Summer 45 minutes, winter 1:15. I'll plane or mill it as soon as it's out of the clamps. It will need to dry/cure for 3 days before I'll put a finish on it though. Otherwise you can get telegraph lines showing through the finish.
Summer 45 minutes, winter 1:15. I'll plane or mill it as soon as it's out of the clamps. It will need to dry/cure for 3 days before I'll put a finish on it though. Otherwise you can get telegraph lines showing through the finish.
Regular PVA glue doesn't really need clamp more than an hour or so (I even sometimes open after 30 minutes if I am really in a rush).
As for machining, I try to wait at least 6 hours but have done much sooner (like 2-3 hours) and no issues.
If you have ever tried to undo a joint after 30 minutes you might realize how strong the joint is after such a short period.

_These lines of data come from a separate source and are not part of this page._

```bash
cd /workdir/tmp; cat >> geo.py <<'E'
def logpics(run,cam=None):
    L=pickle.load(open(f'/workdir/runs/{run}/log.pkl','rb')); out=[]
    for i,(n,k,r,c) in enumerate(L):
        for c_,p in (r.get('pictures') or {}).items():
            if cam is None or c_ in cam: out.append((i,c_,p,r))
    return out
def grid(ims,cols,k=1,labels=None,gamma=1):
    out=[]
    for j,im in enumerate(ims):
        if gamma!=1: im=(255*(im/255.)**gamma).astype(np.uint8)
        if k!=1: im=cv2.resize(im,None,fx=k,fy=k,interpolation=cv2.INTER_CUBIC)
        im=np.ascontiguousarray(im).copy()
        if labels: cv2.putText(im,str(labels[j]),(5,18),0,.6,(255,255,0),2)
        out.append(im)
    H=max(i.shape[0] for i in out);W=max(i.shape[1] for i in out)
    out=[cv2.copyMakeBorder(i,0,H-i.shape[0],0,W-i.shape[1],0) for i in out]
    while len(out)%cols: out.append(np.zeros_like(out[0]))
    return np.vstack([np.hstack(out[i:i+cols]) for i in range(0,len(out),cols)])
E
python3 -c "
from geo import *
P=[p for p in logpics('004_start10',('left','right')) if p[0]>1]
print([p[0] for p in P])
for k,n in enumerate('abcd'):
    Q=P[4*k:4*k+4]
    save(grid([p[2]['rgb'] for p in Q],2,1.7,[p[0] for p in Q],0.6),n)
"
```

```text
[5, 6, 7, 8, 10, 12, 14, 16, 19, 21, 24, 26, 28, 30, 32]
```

I started woodworking in a weekly evening class, and if you let the glue ups sit for more than 30 minutes you would never get anything made.
I now try to leave a few hours, but I am sure have done 50 glue ups with no more than 30 minutes before proceeding and have never had a problem.
I personally let panel glue ups, especially with spring joint clamped over night. Cope an stick or bridal joints more like an hour or so, I made some try squares the other day and took the spring clamps off after 30 minutes. It all depends on the situation, I think a good fitting joint is more important for success than clamping time.
I left the raised panel doors I made for my roll around kitchen cart dry for 24 hours before I planed them.
Darned things nicked the planer blades and left lines in the panels....
"Life is what happens to you while you're busy making other plans." - John Lennon
You specified planing the material. For that process, I like to have the glue set for several hours. For other processes, I've worked on the material in as little as 30 minutes.
When I took woodworking classes, one instructor took two pieces of wood, rubbed titebond on the faces and held them together while he lectured for a few minutes. Then handed the wood to a student and asked him to separate the two. Couldn't be done.
I use PVA for veneering in a class I teach and leave the panels in press for 30 minutes. They are fine but you can't put any water on them for a while (water is used to remove the veneer tape). If you do put water on the panel, you risk a bubble where the glue detaches.
Mike
Go into the world and do well. But more importantly, go into the world and do good.
When I am doing commercial shelving which involves making a large number of shelves, I time them at 20 minutes. I can clamp up about four shelves in twenty minutes, so once I get the fourth one clamped, I start removing the first shelf I did. I write the time I finish clamping on each one so I know the time for sure. I have never had an issue removing the clamps at 20 minutes. I have caught mistakes after 4-5 minutes and could barely pull the two pieces apart. I don't even try after 7 or eight minutes because I know the wood will start to break instead of the glue.
I don't work a glued panel at that point, which was the question. I prefer to wait at least 4-5 hours and when I can, I wait a day or two before planing or even sanding.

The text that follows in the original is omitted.